The question of whether the Affordable Care Act (ACA) covers dental care does not have a simple answer. The ACA established Health Insurance Marketplaces and consumer protections, but dental benefits depend heavily on the individual’s age and the specific plan chosen. The law treats dental coverage differently for children and adults, creating a complex system of requirements and options for consumers. Understanding these distinctions is necessary to determine what dental benefits are available through Marketplace plans.
Pediatric Essential Health Benefit
The ACA mandates that pediatric dental care is one of the ten Essential Health Benefits (EHBs) that qualified health plans must cover in the individual and small group markets. Federal law lists “Pediatric services, including oral and vision care” as a required category of coverage. This means that for individuals up to age 19, dental coverage must be either included in the health plan or available to purchase separately. Insurers offering plans through the Marketplace must ensure that pediatric dental benefits are available to families with children.

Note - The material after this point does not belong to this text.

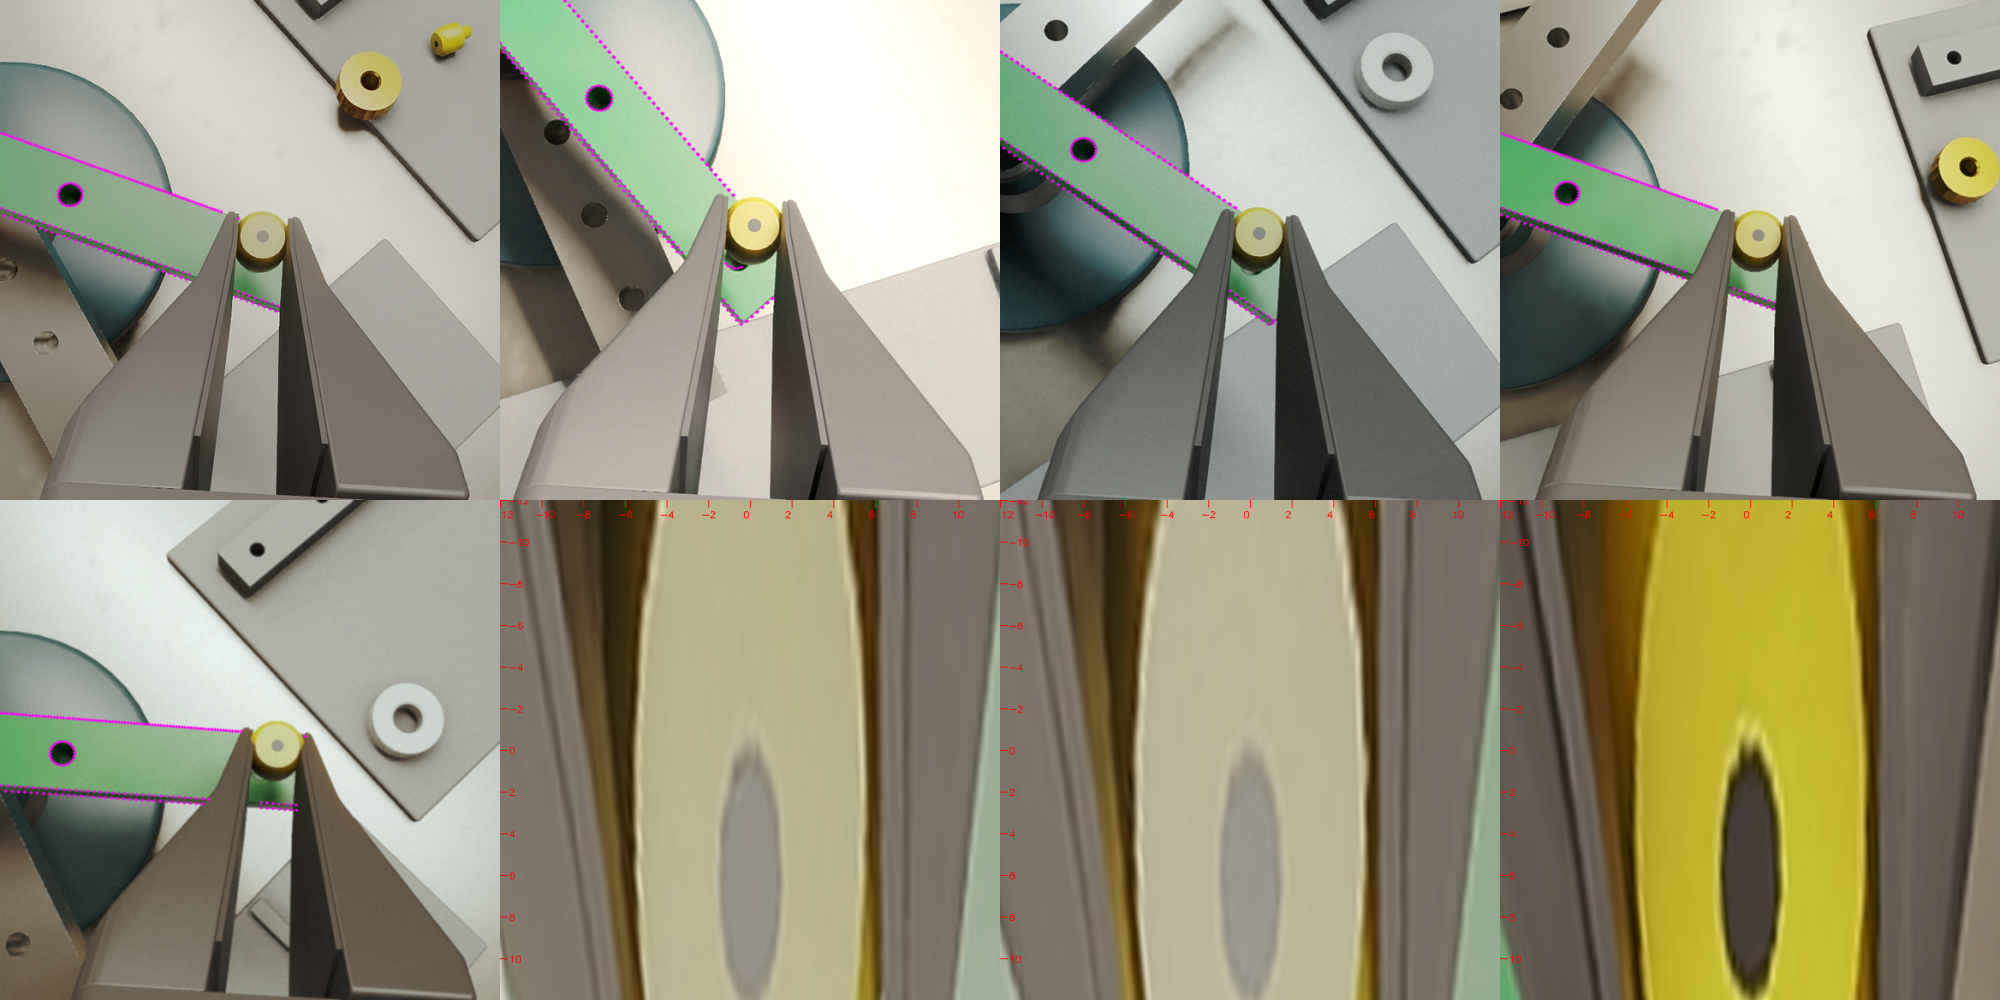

Because children’s dental benefits are classified as an EHB, they meet specific consumer protections. Plans cannot impose annual or lifetime dollar limits on the amount they will pay for covered services, and costs must count toward the annual limit on out-of-pocket expenses. The coverage extends until the end of the month the enrollee turns 19, though some states may set a higher age limit. While the coverage must be offered, purchasing it is not mandatory for the consumer.
This pediatric coverage is delivered in one of two ways: either “embedded” within a major medical plan or offered as a separate “stand-alone dental plan” (SADP). If the coverage is embedded, the medical plan’s deductible and out-of-pocket maximum apply to the dental services. When purchased as an SADP, it operates with its own separate premium, deductible, and out-of-pocket maximum, which is capped for pediatric services. The scope of services covered is determined by the state’s EHB benchmark plan, which sets the standard for the specific treatments and limitations.
Adult Coverage Under the ACA
The coverage situation changes significantly for adults, as dental care for individuals aged 19 and older is not considered an Essential Health Benefit under the ACA. This means Marketplace medical plans are not required to include routine dental coverage for adults. The absence of this mandate results in a coverage gap, requiring adults to purchase a separate plan if they desire dental benefits.
While some medical plans voluntarily choose to embed adult dental benefits, most Marketplace health plans do not include embedded adult dental coverage. Since adult dental coverage is not an EHB, the consumer protections that apply to pediatric coverage do not automatically extend to adult plans. This allows adult dental plans to include annual dollar limits on benefits and may involve waiting periods for certain procedures.
The availability of publicly funded adult dental coverage is primarily managed through state Medicaid programs, which is separate from the ACA’s Marketplace structure. States are not federally required to provide comprehensive dental benefits for adult Medicaid beneficiaries, leading to wide variation in coverage across the country. Some states offer extensive benefits, while others limit coverage to emergency services or offer no dental benefits at all. Recent federal changes allow states to update their EHB benchmark plans to include routine adult dental services, but this implementation remains optional.
Purchasing Dental Plans Through the Marketplace
When shopping for coverage on the Health Insurance Marketplace, consumers encounter two primary options for dental benefits: integrated plans and stand-alone dental plans (SADPs). Integrated plans bundle medical and dental coverage, typically for children to meet the EHB requirement, under a single monthly premium. The cost-sharing and deductibles for the dental portion are subject to the medical plan’s structure.
Stand-alone dental plans are purchased separately and require a distinct premium payment. These plans are the most common way for adults to obtain coverage through the Marketplace, and they also serve as an option for meeting the pediatric EHB requirement. SADPs are generally offered in two tiers: a high-option plan with a higher premium but lower cost-sharing, and a low-option plan with a lower premium but higher deductibles and copayments.
A crucial point regarding affordability is the application of premium tax credits, or subsidies, to dental plans. Subsidies are typically only applied to the medical portion of coverage, or to the pediatric dental portion if it is part of an integrated plan. If a consumer purchases an SADP, the federal subsidy generally does not cover the cost of the dental premium, meaning the enrollee pays the full cost. Consumers should compare the plan’s details carefully, noting whether the coverage is comprehensive or if it is primarily focused on preventive services such as cleanings and exams.